Discard seasoning packet from noodles or save for another use. In a skillet, sauté noodles and nuts in butter until golden.
In a large bowl, combine romaine, broccoli, onions and cranberries. Just before serving, toss with dressing and sprinkle topping over all.
Old Fashioned Oatmeal Cookies
1 cup shortening
1 cup brown sugar
1 cup granulated sugar
1 tsp. Vanilla
1 1/2 cups all purpose flour
1 tsp. Salt
1 tsp. Baking soda
3 cups oats
1/2 cup nuts (optional)
Cream shortening and sugars. Add eggs and vanilla, blend. Stir flour, salt and soda together. Stir into creamed mixture.
Stir in oats and nuts, if using.
Place on cookie sheet and bake at 350 for 10 minutes or so.
1/4 cup all purpose flour
1/4 cup butter
1 onion, chopped
1 green bell pepper (or 1 cup), chopped
1 tablespoon chopped garlic
2 cups diced smoked sausage (1 package)
3 cups chopped cooked chicken or turkey
4 cups chicken or turkey broth
1 qt. or 1 28-oz. can diced tomatoes
2 cups cut okra, fresh or frozen (not breaded)
1 teaspoon dried thyme
2 bay leaves
1/2 teaspoon cayenne pepper
1 teaspoon file powder, optional
1 cup rice, brown or white
2 cups chicken or turkey broth or water
In heavy skillet, melt butter. Add flour and continue cooking on medium heat, stirring constantly, until dark brown – a roux. Add onion, bell pepper, and garlic. Cook for 2 minutes. Turn off the heat and set aside.

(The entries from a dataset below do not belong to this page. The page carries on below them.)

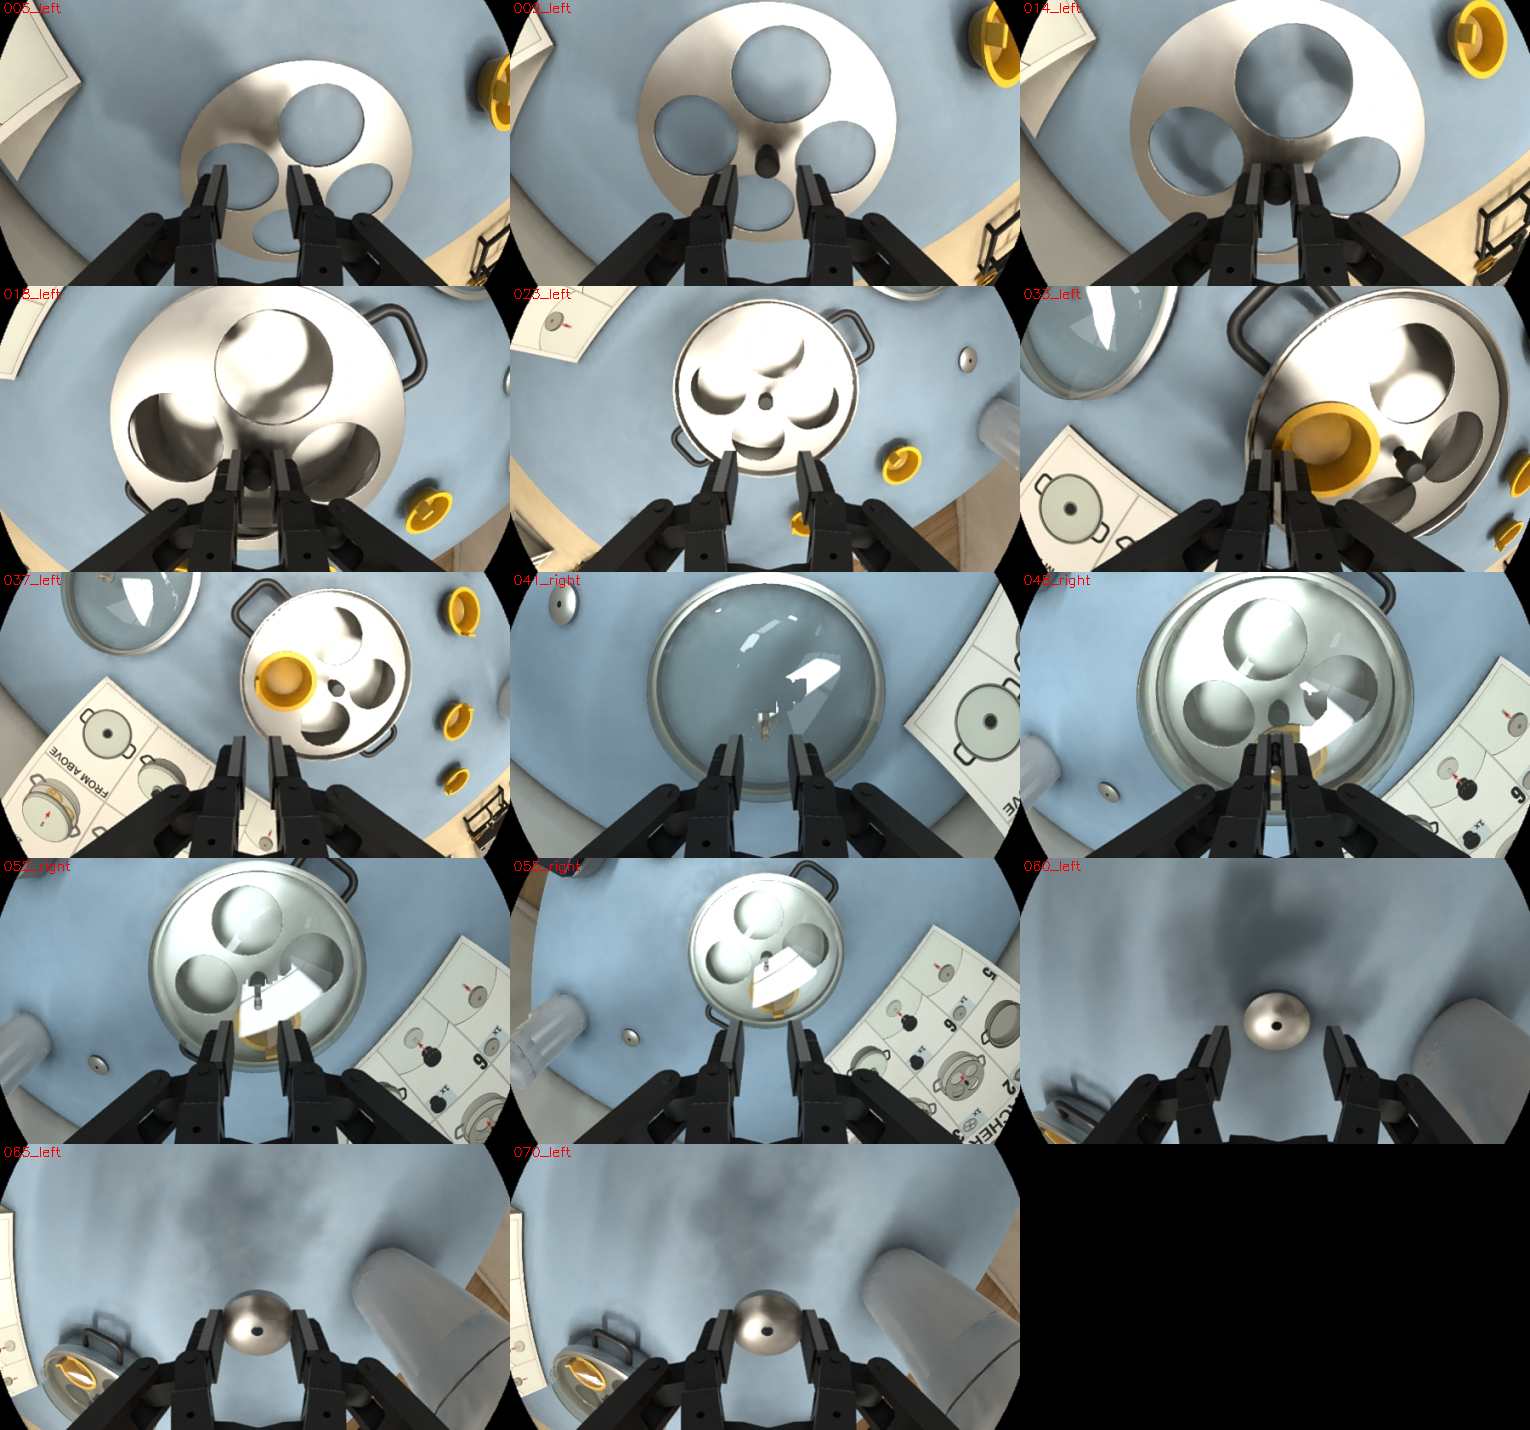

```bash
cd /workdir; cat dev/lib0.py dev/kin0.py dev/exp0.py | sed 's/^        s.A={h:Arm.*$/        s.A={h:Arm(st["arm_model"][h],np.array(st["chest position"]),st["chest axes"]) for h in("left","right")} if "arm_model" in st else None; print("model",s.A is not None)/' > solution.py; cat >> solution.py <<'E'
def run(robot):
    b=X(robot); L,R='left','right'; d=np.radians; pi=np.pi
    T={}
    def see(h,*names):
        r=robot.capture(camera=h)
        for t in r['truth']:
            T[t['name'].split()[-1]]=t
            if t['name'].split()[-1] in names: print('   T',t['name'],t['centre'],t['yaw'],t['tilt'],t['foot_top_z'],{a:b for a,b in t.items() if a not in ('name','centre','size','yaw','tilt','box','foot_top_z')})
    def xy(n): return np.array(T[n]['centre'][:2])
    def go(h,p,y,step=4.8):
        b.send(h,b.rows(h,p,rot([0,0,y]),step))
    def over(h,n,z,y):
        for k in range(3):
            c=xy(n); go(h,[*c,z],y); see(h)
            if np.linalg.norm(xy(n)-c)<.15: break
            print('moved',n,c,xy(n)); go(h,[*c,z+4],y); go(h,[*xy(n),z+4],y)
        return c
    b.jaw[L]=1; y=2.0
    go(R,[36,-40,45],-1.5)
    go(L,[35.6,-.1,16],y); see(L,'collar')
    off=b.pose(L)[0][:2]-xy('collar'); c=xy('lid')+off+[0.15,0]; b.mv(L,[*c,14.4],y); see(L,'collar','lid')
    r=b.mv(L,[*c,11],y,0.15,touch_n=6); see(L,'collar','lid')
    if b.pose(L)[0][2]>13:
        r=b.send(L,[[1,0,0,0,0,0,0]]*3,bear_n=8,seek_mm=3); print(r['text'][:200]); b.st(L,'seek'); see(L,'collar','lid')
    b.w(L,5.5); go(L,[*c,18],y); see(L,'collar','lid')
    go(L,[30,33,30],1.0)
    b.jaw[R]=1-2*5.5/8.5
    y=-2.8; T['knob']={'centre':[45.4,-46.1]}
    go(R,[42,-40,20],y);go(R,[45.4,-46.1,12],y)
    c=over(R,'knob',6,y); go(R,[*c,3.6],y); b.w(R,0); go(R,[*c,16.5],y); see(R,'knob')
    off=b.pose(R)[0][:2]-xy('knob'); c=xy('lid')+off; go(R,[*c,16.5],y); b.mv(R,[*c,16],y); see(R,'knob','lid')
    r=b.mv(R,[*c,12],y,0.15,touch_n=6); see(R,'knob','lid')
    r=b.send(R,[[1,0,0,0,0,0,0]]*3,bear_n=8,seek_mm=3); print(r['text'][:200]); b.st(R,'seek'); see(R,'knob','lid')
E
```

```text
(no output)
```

In a crockpot, combine diced sausage, chicken or turkey, broth, tomatoes, okra and spices. Add sautéed mixture. Stir. Set to cook on high 4 hours or on low 6-8 hours.
Meanwhile, bring water or broth to a boil in a saucepan. Add rice and cover. Turn heat to low and cook for 15 minutes for white rice or 45 minutes for brown rice. When timer goes off, turn off and leave it to sit.
When ready to eat, remove bay leaves from the crockpot. Add the rice and stir to combine. Eat immediately. If the rice is left to sit, it will absorb the liquid in the gumbo making it very thick. Alternately, gumbo may be eaten atop the rice. In this case, spoon some rice in to a bowl separately and then add gumbo on top of rice.